At the centre of the dispute stood two conflicting wills: (1) a will executed by Teddy in 1968, which named Mr Wang as the sole beneficiary of Teddy’s estate; and (2) a will executed by Teddy in 1990, which named Nina Wang as the sole beneficiary. Mr Wang claimed the latter will was forged. The Court’s determination of the question of whether the 1990 will was forged would determine who stood to inherit the multi-billion-dollar fortunes of Teddy Wang.

After a 171-day trial, the trial judge found that the 1990 will was forged. On appeal, the Court of Appeal upheld the lower court’s judgment. Shortly after the Court of Appeal’s decision, Nina Wang was charged with forgery.
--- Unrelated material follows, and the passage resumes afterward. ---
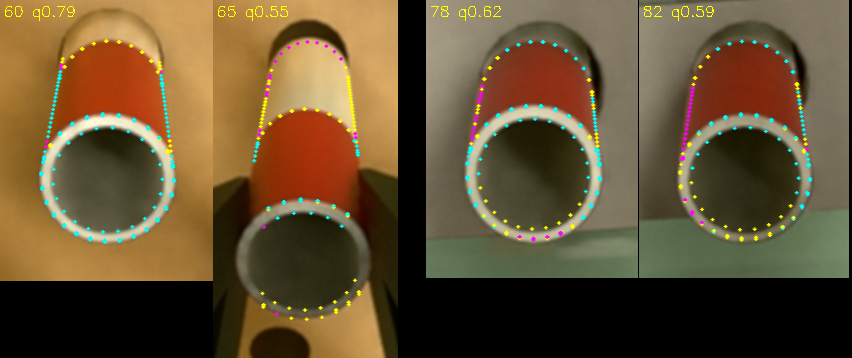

The matter was appealed to Hong Kong’s highest court, the Court of Final Appeal. After reviewing in detail the handwriting evidence of the courts below, the Court of Final Appeal vindicated Nina Wang, held that the 1990 will was not forged, and ordered the 1990 will to be admitted to probate as Teddy’s last will. Nina Wang thus inherited her late husband’s estate and became the richest woman in Asia.

The Estate of Nina Kung: Chinachem Charitable Foundation Limited v Chan Chun Cheun & Ors [2010] HKCU 27 – Will Forgery

As fate would have it, just 2 years after Nina Wang won the probate litigation against her late husband’s father, Nina Wang passed away from cancer.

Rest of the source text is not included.